Catherine Matausch est une femme rare. Journaliste. Elle aime peindre, photographier. Saisir l’instant par son regard, et habiter l’espace de son âme généreuse. Elle aime aussi lire, et se plonger sans retenue dans cet amour là.

[RW] Un seul livre à la fois ou plusieurs en même temps ?
[CM] Je ne lis qu’un seul livre à la fois et quand j’aime, je ralentis ma lecture pour repousser la séparation.

[RW] Pour vous lire c’est…

[CM] Partir

[RW] Votre premier contact avec les livres ?

[CM] Mon père travaillait beaucoup et quand il rentrait à la maison c’était pour s’enfoncer dans son fauteuil et lire de longues heures. Il se coupait de nous mais j’admirais cette capacité à rester résolument libre au sein d’une famille.

[RW] Premier livre fort ?

[CM] « Lettres à un jeune poète ». J’y ai puisé la certitude qu’il me fallait créer. Ma vie devait être consacré à cette recherche. Et il me faudrait tenir face aux pressions et aux doutes. Malheureusement les doutes ne m’ont jamais quittée.

[RW] Premier auteur fétiche ?

[CM] Montaigne était ma bible lorsque j’avançais avec difficulté dans mon adolescence.

[RW] Un livre, un seul à emmener partout ?

[CM] Comment faire un tel choix. Je ne m’y résous pas.

[RW] Le livre que vous aimez offrir ?

[CM] J’ai souvent offert « Le prophète » de Khalil Gibran surtout pour ses pages sur l’amour. Lors d’un mariage j’ai été chargé d’en lire un extrait. Je peux lire ces mots mais pas les dire car je pleure aussitôt.
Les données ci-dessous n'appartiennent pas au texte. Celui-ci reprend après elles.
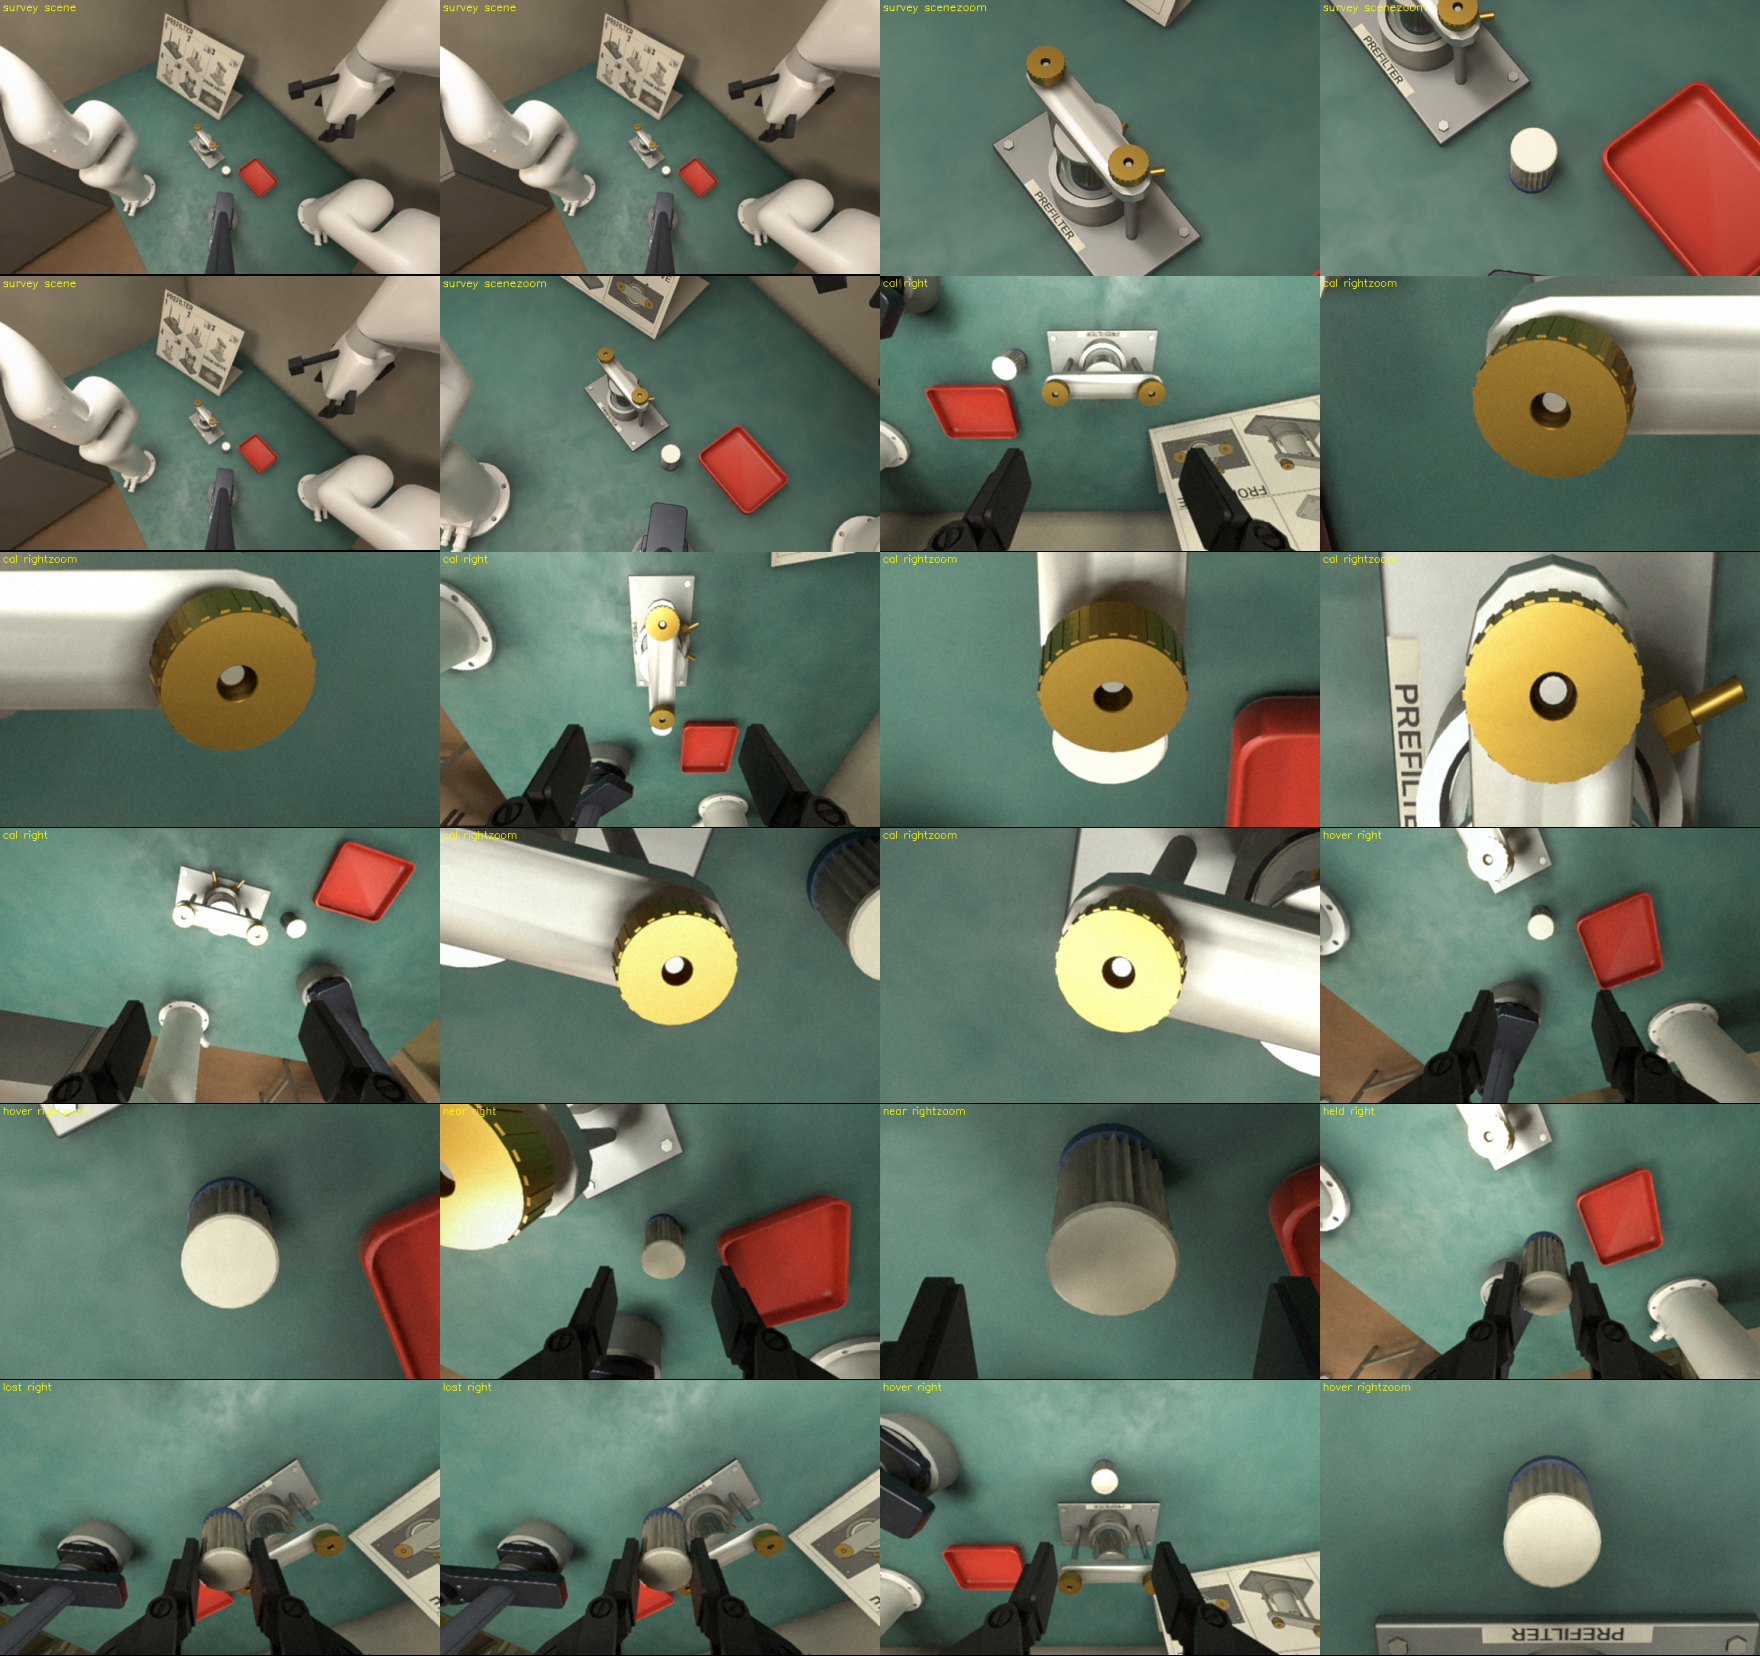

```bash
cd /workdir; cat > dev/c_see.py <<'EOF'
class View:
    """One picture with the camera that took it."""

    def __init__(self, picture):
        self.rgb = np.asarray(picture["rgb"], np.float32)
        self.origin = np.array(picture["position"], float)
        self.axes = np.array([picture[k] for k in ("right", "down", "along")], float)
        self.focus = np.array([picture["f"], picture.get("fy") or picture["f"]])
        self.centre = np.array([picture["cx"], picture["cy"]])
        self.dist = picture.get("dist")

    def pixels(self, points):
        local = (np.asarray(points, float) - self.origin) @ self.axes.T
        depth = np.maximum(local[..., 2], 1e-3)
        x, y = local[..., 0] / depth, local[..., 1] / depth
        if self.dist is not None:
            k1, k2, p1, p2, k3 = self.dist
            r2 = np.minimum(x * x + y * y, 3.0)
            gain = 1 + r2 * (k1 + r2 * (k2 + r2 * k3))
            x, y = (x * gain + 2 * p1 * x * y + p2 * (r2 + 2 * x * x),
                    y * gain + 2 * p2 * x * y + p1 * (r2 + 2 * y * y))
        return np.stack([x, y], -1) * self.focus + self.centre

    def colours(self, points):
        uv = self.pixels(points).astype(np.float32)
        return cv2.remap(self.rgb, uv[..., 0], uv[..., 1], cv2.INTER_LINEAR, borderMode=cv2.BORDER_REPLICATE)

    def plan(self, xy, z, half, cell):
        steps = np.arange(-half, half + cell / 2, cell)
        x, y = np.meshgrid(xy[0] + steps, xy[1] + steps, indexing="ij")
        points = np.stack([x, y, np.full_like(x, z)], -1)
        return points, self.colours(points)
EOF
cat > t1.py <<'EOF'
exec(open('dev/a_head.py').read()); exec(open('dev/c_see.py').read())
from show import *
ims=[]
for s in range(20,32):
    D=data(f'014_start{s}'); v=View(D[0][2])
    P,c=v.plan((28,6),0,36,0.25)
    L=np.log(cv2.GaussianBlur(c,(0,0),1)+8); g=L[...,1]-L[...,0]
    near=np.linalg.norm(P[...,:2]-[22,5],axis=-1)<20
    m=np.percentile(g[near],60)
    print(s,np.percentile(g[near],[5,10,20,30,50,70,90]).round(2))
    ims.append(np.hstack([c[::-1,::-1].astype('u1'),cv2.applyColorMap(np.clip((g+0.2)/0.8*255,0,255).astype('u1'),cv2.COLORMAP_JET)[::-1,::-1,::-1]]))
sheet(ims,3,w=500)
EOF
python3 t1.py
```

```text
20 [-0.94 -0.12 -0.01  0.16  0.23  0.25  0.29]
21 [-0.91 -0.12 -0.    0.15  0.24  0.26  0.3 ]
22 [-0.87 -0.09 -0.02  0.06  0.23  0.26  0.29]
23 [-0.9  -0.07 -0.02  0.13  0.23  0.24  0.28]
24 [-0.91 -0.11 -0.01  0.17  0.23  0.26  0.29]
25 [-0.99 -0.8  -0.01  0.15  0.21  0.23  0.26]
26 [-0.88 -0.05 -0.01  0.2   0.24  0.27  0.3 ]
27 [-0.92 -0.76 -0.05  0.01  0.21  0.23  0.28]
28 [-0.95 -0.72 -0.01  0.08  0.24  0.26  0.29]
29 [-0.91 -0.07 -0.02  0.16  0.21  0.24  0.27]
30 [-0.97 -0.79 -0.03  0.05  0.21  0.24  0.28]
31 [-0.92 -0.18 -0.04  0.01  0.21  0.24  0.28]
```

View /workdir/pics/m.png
[RW] Votre endroit préféré pour lire ?

[CM] Mon lit. Sans doute représente-t-‘il pour moi une planète très éloignée de la terre. Le syndrome du petit prince.

[RW] Une position préférée pour lire ?
[CM] Assise au milieu d’innombrables coussins.
« Une pièce sans livres? C’est suspect »
[RW] Quelle la place des livres dans votre maison ?

Chez moi les livres sont partout. Dans la bibliothèque mais aussi par terre sur des piles fragiles. Ils prennent la poussière pour attirer l’attention.

[RW] Une pièce sans livre c’est…

[CM] Une pièce sans livres est suspect. J’y vois la fin des rêves. Les livres ont une musique qui l’emporte sur le bruit.

[RW] Selon vous en quoi les livres sont-ils essentiels dans notre société ?

[CM] J’ai rencontré des personnes de grande qualité qui ne lisaient pas et de grands lecteurs manquant de générosité. Je crois donc qu’il est possible de ne pas lire et être un honnête homme. Mais l’éducation à la lecture est importante. L’école n’a pas toujours su transmettre ce goût de la lecture. C’est toujours vrai aujourd’hui.

« Chez moi les livres sont partout! »
[RW] Peut-on dire que lire est comme une résistance aujourd’hui ?

[CM] plus que jamais lire est devenu un moyen de résister à cette course contre la montre qu’est devenu l’acte de vivre. Pour lire il faut avoir du temps et ne pas être esclave des nouvelles technologies. Savoir se poser, faire taire son portable et accepter de ne pas être au courant de tout. J’ai ainsi appris les attentats du 13 novembre le lendemain matin.

[RW] Votre bibliothèque est rangée par…

[CM] Ma bibliothèque est un empilement de livres et de petits objets.  Des santons de provence font la pause sur les étagères. J’aime ce désordre.

[RW] S’il ne fallait garder qu’un mot : pour vous les livres sont…

[CM] Les livres sont mes compagnons.